How You Can Still Benefit from a Reduced Stamp Duty

New data from online mortgage broker Trussle has revealed the regions that could still benefit from the reduced rate of Stamp Duty that came into place when the initial ‘Holiday’ ended on 30 June 2021.

From 1 July 2021 to 30 September 2021, next time buyers in England & Northern Ireland will not pay any Stamp Duty on the first £250,000 of a property purchase. After this, they will pay 5 per cent on the next £675,000 of the purchase (from £250,001 to £925,000). With an average property price of £336,073, buyers during this period will pay £4,304 in Stamp Duty as opposed to £6,804 in normal times, representing a saving of £2,500.

As such, buyers who can complete a property purchase within 92 days can still expect significant savings. This timeline will be difficult for many as it currently takes 137 on average to complete on a property in the UK. There have been severe delays to the homebuying process, due to unprecedented demand generated by the Stamp Duty Holiday. In particular, conveyancers struggling to cope with the volume of work has had a significant impact on completion times. However, there are still some locations where buyers can beat the deadline.

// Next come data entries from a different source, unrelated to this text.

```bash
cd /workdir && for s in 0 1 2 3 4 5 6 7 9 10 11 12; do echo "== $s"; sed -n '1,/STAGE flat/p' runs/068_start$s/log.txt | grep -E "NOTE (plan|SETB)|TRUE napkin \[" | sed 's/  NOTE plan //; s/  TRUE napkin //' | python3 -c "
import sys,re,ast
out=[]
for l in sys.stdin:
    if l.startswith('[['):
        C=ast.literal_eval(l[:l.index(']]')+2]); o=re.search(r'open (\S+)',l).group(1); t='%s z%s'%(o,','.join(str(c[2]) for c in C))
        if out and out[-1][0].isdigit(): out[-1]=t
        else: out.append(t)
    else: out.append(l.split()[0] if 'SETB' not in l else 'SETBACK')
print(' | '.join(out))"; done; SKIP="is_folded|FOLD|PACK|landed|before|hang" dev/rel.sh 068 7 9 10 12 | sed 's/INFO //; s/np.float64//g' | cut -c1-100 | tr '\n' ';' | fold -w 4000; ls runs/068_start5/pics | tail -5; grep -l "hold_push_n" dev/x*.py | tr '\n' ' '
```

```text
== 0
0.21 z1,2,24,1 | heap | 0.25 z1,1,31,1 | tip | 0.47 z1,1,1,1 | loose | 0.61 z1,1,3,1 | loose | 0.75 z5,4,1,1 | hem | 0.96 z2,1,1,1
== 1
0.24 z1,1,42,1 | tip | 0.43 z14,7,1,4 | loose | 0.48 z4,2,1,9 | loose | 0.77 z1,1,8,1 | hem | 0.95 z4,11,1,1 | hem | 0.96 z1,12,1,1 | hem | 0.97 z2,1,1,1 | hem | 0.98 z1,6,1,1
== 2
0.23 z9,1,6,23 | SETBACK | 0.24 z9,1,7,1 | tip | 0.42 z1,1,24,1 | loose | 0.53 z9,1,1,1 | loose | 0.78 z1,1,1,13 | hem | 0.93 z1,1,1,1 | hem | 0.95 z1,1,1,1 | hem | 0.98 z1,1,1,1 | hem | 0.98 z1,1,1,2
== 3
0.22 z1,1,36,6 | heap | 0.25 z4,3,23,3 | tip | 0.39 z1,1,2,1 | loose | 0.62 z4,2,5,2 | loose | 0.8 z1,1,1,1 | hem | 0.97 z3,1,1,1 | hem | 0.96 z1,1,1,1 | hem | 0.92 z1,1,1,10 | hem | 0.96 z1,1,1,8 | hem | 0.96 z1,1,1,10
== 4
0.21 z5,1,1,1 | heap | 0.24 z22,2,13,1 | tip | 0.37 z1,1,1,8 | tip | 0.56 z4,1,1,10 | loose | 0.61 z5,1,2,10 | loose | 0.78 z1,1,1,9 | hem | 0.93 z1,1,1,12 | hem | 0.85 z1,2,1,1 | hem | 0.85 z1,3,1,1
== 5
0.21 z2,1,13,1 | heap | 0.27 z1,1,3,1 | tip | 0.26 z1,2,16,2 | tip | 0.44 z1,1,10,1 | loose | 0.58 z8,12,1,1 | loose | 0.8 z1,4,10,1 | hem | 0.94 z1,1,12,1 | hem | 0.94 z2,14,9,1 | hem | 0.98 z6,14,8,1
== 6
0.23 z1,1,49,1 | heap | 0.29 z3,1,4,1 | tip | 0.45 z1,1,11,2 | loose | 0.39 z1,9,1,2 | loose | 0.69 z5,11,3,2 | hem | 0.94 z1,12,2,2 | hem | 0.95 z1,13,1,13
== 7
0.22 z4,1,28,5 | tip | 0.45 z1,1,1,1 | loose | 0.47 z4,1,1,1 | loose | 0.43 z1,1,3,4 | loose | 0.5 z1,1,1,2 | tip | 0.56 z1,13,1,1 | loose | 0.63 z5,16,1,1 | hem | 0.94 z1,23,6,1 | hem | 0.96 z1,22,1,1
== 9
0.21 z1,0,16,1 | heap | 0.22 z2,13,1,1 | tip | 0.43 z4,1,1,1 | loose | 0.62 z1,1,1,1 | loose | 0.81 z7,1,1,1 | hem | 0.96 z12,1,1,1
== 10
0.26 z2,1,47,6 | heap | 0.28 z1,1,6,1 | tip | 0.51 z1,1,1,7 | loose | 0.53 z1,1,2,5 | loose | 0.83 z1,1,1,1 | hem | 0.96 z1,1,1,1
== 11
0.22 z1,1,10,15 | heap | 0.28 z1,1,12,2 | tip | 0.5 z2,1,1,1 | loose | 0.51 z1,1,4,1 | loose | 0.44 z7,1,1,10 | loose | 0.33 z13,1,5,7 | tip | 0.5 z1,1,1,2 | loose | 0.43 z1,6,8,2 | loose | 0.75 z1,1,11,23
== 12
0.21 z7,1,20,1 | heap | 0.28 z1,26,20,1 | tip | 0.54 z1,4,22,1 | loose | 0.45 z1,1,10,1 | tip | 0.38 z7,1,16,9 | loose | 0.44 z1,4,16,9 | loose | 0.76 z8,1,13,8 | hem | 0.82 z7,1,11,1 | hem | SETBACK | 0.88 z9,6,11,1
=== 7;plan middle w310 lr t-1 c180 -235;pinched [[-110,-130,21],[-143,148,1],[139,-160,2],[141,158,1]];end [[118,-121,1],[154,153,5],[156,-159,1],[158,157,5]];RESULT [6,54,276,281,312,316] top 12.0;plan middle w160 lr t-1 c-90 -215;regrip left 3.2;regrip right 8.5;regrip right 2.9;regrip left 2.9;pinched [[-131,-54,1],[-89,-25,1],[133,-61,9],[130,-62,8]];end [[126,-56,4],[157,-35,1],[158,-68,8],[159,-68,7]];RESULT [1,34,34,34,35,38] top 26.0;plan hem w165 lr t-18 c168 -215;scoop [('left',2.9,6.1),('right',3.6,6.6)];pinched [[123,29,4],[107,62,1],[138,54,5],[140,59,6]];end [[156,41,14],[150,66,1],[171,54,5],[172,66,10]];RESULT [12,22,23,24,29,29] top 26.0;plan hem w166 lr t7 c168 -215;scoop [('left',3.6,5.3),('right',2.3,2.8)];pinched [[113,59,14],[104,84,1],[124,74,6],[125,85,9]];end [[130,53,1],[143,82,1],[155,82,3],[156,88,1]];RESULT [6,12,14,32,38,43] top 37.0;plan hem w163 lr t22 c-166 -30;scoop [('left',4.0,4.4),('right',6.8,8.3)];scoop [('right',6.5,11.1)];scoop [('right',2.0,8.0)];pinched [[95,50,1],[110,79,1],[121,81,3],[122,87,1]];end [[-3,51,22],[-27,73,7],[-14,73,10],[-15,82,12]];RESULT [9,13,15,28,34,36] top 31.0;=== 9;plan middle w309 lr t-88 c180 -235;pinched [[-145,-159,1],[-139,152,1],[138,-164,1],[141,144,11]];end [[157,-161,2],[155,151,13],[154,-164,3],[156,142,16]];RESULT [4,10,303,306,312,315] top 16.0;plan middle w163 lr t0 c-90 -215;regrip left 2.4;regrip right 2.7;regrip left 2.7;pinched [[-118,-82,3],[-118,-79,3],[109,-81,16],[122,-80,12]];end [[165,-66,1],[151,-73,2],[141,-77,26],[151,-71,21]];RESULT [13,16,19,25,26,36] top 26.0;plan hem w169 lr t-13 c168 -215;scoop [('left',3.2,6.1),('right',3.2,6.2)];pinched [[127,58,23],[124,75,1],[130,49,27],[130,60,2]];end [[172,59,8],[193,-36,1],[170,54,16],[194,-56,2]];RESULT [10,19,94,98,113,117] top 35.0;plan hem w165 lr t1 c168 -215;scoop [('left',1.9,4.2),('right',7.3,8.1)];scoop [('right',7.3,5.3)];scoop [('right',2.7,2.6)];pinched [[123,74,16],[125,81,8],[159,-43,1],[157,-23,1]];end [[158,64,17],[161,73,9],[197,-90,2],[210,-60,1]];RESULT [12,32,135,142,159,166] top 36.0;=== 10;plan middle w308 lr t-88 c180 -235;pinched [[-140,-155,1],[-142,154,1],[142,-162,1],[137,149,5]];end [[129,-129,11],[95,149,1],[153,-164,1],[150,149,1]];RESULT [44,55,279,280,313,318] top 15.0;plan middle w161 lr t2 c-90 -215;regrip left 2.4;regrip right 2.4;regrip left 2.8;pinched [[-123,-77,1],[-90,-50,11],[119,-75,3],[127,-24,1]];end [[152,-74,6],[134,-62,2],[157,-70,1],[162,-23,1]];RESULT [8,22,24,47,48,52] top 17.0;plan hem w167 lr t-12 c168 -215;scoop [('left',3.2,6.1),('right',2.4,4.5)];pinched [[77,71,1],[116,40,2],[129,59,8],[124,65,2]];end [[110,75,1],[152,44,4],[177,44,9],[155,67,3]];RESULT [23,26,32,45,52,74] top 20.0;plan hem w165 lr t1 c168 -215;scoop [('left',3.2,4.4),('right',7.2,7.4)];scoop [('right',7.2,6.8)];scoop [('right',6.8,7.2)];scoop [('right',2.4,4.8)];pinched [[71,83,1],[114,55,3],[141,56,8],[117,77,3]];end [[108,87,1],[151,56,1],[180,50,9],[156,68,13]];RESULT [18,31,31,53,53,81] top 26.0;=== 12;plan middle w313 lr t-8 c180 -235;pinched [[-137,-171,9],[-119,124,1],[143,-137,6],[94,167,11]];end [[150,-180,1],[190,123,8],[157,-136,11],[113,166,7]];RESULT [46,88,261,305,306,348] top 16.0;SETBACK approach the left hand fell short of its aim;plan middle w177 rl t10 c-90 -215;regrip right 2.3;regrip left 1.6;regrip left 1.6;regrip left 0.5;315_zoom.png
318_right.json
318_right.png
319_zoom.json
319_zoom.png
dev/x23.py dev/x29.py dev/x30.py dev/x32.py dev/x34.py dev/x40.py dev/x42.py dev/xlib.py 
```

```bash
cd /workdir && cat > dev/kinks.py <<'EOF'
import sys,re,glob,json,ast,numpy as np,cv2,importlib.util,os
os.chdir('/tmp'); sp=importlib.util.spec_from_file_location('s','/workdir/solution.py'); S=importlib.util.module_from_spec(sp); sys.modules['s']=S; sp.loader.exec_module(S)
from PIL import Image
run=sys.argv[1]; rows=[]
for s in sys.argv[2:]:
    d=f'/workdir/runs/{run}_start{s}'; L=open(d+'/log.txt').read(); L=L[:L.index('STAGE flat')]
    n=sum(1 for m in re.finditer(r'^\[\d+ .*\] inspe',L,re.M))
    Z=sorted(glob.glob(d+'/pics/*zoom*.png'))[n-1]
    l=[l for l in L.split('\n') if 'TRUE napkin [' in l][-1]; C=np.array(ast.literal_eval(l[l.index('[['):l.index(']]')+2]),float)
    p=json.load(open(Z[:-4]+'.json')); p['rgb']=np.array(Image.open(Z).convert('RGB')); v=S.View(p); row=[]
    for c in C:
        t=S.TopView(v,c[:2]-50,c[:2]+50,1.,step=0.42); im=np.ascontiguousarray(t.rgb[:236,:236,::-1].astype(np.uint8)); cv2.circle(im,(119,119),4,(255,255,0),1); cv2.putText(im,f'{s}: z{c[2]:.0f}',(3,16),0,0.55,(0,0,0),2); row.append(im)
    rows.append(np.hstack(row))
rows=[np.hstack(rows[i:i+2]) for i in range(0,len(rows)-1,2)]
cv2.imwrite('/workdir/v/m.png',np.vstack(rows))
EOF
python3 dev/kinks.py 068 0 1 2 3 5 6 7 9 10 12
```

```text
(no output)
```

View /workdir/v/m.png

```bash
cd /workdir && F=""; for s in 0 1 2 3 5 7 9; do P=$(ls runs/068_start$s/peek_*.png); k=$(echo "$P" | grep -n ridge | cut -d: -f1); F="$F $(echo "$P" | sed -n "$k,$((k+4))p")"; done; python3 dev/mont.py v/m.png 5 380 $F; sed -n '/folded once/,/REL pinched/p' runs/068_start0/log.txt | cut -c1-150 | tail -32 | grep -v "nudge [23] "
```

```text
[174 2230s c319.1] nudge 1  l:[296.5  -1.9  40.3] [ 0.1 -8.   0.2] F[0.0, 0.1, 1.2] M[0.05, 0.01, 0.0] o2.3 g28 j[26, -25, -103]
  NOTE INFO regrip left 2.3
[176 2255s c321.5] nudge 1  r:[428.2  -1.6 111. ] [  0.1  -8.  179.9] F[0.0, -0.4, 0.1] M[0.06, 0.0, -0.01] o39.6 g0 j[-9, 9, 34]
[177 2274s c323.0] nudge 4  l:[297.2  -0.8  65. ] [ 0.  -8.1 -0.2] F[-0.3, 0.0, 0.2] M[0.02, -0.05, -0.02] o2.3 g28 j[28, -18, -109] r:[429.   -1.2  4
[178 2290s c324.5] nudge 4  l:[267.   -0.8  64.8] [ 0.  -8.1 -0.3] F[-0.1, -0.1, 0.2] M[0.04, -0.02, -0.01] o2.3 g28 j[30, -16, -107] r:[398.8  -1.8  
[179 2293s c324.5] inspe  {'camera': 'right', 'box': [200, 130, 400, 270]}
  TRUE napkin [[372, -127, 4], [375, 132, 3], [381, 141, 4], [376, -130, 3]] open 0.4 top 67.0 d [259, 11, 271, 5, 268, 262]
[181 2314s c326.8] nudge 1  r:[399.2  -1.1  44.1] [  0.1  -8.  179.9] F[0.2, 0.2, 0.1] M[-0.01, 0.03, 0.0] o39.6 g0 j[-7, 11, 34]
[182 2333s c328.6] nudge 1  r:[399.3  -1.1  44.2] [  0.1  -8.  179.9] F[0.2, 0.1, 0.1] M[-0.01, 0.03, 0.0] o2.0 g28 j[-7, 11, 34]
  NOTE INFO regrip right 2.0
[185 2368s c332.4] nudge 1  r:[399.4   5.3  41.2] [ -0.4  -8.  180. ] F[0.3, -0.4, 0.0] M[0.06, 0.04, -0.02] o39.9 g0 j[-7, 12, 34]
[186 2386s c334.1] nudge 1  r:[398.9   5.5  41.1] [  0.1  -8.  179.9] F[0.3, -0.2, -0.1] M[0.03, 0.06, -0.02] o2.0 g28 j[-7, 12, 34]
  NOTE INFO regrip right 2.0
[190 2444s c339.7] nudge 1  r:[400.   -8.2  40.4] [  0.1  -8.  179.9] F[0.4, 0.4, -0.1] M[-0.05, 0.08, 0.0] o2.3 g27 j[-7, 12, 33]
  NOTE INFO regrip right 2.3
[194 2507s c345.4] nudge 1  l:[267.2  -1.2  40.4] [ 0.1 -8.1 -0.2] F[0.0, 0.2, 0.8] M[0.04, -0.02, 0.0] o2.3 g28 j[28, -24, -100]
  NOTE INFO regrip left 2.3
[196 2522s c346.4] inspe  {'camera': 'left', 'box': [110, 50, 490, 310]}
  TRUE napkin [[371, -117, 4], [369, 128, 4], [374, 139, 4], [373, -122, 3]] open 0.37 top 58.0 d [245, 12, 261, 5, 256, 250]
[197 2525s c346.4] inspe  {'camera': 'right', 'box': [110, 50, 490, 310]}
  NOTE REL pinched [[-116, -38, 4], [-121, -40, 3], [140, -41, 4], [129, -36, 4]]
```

Miles Robinson, head of mortgages at Trussle, said: “Without doubt, the Stamp Duty Holiday has been the driving force behind the property market over the past year. During a time when many expected property transactions to tumble, as households tightened up their finances, it provided a huge incentive for people to move home rather than stay put. As a result, we have seen record levels of demand across the supply chain which has driven strong price growth throughout the year.”

He added: Now, as the ‘full’ Stamp Duty Holiday ends, many might think that there are no savings to be made. But, it’s important to remember that there is a reduced rate of Stamp Duty in place until 30 September. For those that still want to move home and can move quickly, not paying Stamp Duty on the first £250,000 can still mean big savings.”